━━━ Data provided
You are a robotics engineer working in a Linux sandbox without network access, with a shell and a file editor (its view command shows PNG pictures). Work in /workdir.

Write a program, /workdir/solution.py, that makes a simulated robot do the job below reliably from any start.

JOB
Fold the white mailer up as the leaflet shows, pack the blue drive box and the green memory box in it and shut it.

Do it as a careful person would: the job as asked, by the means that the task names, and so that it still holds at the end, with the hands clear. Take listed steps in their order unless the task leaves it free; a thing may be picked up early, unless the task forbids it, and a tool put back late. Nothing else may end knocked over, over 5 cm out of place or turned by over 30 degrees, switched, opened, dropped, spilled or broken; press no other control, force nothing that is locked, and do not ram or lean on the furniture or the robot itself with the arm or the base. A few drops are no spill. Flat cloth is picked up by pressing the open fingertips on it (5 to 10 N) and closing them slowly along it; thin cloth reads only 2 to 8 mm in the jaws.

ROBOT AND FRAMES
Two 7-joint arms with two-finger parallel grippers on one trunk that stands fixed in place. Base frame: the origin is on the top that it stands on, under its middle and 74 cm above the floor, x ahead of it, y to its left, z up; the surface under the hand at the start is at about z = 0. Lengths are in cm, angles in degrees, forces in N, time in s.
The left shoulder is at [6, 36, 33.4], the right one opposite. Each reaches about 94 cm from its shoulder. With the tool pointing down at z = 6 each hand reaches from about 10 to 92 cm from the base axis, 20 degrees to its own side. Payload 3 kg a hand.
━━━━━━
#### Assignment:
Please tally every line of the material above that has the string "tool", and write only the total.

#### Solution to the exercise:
2